July 20, 2006

ARI's Brook Gets It Wrong on Dubya's Veto

I disagree with this press release from the Ayn Rand Institute:

Bush Vetoes Medical Progress
Thursday, July 20, 2006
By: Yaron Brook
IRVINE, CA--"President Bush’s veto of a bill to remove restrictions on federal funding of embryonic stem cell research is immoral," said Dr. Yaron Brook, executive director of the Ayn Rand Institute.
"It is revealing that Bush has used his first veto to oppose potentially life-saving research in the name of the dogma that microscopic embryos are sacred. Clearly, Bush and other ‘compassionate conservatives’ are not concerned with the well-being of humans, but with sacrificing them to clumps of cells in the name of religion. Such opposition is rooted in the perverse worship of human suffering.

“Anyone who truly cares about human life must condemn this religious assault on medical progress.”

Now, I have no doubt that President Bush probably does see his veto as a "religious assault on medical progress."

Further, I agree with everything Dr. Brook writes in his second paragraph.

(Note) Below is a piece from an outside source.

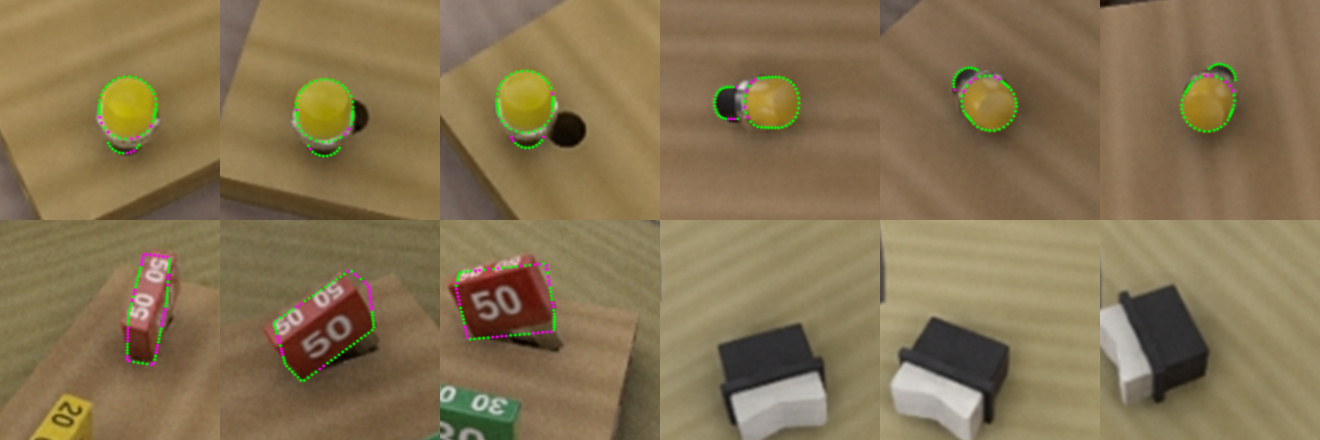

But vetoing this stem cell research bill is not at all immoral. All that is involved here is -- as indicated in the "immoral" statement, above -- the question of federal funding for such research. Is funding such research constitutional?

No.

Is President Bush charged with upholding the Constitution of the United States?

Yes.

I believe Dr. Brook has correctly surmised President Bush's motives on this whole matter: like many other Bible-thumpers, Bush no doubt objects to scientists or doctors "playing God." Such creatures objected to the use of anesthesia in an earlier era. And there have been any number of previous bills deserving of a presidential veto, and, had he possessed any principles, President Bush would have vetoed them. Of course, he didn't.

None of this matters. What does matter is that the funding of scientific or medical research is not authorized by the Constitution of the United States and so federal monies should not be spent on such research. At all.

The fact that George W. Bush is an unprincipled follower of a particular form of witch doctory is also irrelevant. Like Dr. Brook, I do not respect the president's motivations. He did the right thing for entirely the wrong reasons. But, with this veto, he did the right thing.

Posted by Craig Ceely at July 20, 2006 02:59 PM
Comments

I agree that the press release is not one of ARI's better efforts. It confuses the issues. But I disagree with you that the veto is right. Harry Binswanger has made this convincing argument on HBL. He has said that since the Federal Gov't undertakes the funding of a whole range of scientific research (which of course it shouldn't), it can not exclude some forms of research for funding based on religious grounds. So if it is going to fund cancer research it mus also fund stem cell research. To not fund stem cell research on religious grounds can be argued to be a violation of the seperation of church and state barrier.

That is the argument that ARI should have made. I am suprised that they didn't.

Posted by: D Eastbrool at July 20, 2006 09:26 PM

Also, ARI issued a second press release emphasizing that this whole issue is caused by government support of science and calling on it to privatize all such support. It's a bit of a tricky issue. How to do something that one should not do right, given that at present there's no prospect of stopping to do it completely? I voted against a California initiative to fund Stem cell research for much the same reasons you have but it passed anyway.